Abstract:
In a preferred embodiment, a crosshead piston assembly for four-stroke cycle engines includes a novel piston pin bearing assembly having opposed less than semicylindrical insert bearings retained by engagement of arcuately opposite coplanar edge surfaces with like mating surfaces of respective recesses to provide an assembly capable of being practically manufactured to close dimensional tolerances. Broad potential application of the bearing concept is suggested.

Description:
TECHNICAL FIELD 
     This invention relates to piston assemblies and insert bearing assemblies for use with piston pin joints and other insert bearing applications. In a specific embodiment, the invention relates to a four-stroke cycle engine piston insert bearing assembly. 
     BACKGROUND 
     Insert bearing shells have been used in numerous bearing applications including, but not limited to, engine main and connecting rod bearings, railway vehicle axle bearings and engine piston pin bearings of various types. In the particular case of engine piston pin bearings, a commonly used application has been as the main load carrying bearing in the oscillating piston pin joint of two-cycle engine pistons. Pertinent examples of the latter include U.S. Pat. Nos. 3,433,539 Nigh, 3,555,972 Hulsing and 3,762,389 Malina, all assigned to the assignee of the present invention. 

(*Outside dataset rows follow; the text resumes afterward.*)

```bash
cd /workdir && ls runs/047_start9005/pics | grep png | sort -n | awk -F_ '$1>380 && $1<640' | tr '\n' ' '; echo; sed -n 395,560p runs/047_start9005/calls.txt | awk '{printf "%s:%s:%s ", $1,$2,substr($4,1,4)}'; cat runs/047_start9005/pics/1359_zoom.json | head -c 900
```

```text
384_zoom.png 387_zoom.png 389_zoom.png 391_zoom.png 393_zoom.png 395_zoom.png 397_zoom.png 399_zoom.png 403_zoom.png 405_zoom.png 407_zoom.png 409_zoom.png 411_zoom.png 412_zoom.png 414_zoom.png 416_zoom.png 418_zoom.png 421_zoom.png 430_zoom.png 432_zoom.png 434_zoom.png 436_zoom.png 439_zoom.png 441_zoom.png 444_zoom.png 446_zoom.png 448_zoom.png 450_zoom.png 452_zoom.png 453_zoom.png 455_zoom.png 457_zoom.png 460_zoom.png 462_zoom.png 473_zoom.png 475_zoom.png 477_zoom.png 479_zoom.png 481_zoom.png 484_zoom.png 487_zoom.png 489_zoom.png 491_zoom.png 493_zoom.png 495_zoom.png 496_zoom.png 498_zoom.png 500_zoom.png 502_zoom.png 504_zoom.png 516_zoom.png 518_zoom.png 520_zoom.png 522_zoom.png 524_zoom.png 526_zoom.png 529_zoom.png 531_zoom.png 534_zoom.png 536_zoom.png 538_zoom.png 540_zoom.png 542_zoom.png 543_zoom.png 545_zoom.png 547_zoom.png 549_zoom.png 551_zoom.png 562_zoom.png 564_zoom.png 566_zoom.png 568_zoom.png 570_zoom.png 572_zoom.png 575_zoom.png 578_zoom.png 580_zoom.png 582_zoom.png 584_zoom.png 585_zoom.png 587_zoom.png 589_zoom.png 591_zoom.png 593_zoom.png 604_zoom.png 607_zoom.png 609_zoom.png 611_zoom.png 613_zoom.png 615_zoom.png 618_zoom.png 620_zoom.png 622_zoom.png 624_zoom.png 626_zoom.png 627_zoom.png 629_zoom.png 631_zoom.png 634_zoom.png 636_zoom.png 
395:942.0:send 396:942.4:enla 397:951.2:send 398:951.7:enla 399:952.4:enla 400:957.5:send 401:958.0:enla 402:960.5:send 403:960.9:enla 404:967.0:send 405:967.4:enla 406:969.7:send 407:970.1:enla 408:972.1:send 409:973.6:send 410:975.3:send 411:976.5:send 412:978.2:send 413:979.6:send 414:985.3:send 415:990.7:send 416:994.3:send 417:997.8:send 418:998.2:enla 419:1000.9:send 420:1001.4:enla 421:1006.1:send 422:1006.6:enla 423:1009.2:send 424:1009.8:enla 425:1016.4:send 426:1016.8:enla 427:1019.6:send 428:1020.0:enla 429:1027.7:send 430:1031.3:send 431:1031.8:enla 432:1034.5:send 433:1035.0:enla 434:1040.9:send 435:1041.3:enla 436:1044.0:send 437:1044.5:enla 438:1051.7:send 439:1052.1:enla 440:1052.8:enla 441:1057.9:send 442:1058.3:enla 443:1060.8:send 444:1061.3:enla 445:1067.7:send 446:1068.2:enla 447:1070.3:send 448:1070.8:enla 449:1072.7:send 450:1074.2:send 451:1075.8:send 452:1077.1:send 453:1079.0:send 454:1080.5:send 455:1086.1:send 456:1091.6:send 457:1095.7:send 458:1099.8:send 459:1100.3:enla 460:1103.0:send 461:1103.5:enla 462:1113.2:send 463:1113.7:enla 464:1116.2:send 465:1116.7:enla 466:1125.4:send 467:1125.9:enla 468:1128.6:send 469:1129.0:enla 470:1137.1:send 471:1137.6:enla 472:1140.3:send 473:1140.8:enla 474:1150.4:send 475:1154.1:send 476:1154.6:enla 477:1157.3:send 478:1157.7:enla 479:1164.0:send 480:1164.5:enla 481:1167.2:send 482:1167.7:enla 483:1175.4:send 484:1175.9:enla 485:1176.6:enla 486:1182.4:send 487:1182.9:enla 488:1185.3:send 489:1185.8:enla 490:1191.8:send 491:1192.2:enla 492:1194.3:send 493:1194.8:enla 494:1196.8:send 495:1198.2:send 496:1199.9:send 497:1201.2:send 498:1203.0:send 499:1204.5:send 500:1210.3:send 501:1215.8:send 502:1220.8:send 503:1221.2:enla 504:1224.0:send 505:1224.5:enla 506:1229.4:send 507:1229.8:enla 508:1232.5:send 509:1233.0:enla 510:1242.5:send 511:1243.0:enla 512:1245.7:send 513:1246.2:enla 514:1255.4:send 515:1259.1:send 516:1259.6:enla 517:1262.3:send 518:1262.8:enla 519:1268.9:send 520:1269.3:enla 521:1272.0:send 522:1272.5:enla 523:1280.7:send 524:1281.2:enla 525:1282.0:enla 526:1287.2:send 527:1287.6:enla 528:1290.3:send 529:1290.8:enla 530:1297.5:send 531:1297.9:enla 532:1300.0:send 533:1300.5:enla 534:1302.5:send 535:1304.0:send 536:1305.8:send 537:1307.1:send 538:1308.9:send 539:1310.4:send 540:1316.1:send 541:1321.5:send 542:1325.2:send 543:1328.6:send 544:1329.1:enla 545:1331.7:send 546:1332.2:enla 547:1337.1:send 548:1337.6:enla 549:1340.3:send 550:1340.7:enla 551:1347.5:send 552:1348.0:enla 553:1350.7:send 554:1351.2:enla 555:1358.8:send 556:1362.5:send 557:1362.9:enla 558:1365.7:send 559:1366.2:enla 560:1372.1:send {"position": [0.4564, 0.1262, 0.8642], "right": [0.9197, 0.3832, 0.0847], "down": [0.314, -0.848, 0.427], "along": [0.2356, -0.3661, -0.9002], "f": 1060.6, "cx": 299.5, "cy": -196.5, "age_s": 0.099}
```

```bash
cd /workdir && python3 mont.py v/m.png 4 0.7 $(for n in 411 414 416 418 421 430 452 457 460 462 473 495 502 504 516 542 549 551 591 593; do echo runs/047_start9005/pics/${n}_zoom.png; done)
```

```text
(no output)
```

     In these two-stroke cycle engine piston applications, an insert bearing shell is received within a recess on the main thrust receiving side of a piston pin receiving bore in a member of the two-stroke cycle piston assembly. Bearing inserts are generally not needed in the opposite portions of the bore adjacent the connecting rod, since reverse loading of the piston pins in two-stroke cycle engines is seldom encountered or is of negligible value. For this reason also, the piston pin bore in such piston assemblies can be made with relatively large clearance around the piston pin portions which do not engage the bearing insert. 
     In four-stroke cycle engine pistons, the operating conditions may impose significant reverse loads on the piston pins during the piston intake and exhaust strokes when outward centrifugal forces are not significantly counteracted, and may be added to, by low or below ambient cylinder pressures acting on the pistons. Thus, in four-stroke cycle piston assemblies, load carrying bearings are commonly required on both the top and bottom sides of the piston pin. Known constructions include the use of individual bushings as in U.S. Pat. Nos. 2,850,340 Brill and 3,943,908 Kubis et al. A one piece bushing with extended upper surface is shown in U.S. Pat. No. 2,069,594 Schneider. These arrangements not only provide load carrying capability in both directions of piston reciprocation, but also provide a close piston pin to bearing clearance that is desirable to minimize the shock loads from changes in load direction occurring in the operation of four-stroke cycle engine pistons. 
     Past attempts to apply the advantages of the two-stroke cycle piston slipper-type less than semicylindrical insert bearing technology to four-stroke cycle engines have been impaired by relatively loose manufacturing tolerances required on the bearing inside diameter and bearing crush. Currently, such slipper-type bearings with arc lengths less than 180° are dimensioned on an arc-length basis. Thus, the arcuately opposite edges of the bearing shell and the cooperating edges of the recess in which the shell is received generally define surfaces lying in planes that extend radially from the center of the arc formed by the piston pin bearing. As a result, required manufacturing tolerances make it difficult to obtain, in a practical way, adequately close diametral tolerances between oppositely placed slipper bearing inserts for engaging the piston pin of a four-stroke cycle engine piston. 
     SUMMARY OF THE INVENTION 
     The present invention provides a novel form of slipper-type insert bearing assembly which permits the holding of sufficiently close diametral tolerances to provide successful application to a four-stroke cycle engine piston assembly. In addition, the novel slipper-type insert bearing arrangement is also capable of being applied with advantage to other applications where insert bearings have or may be used. 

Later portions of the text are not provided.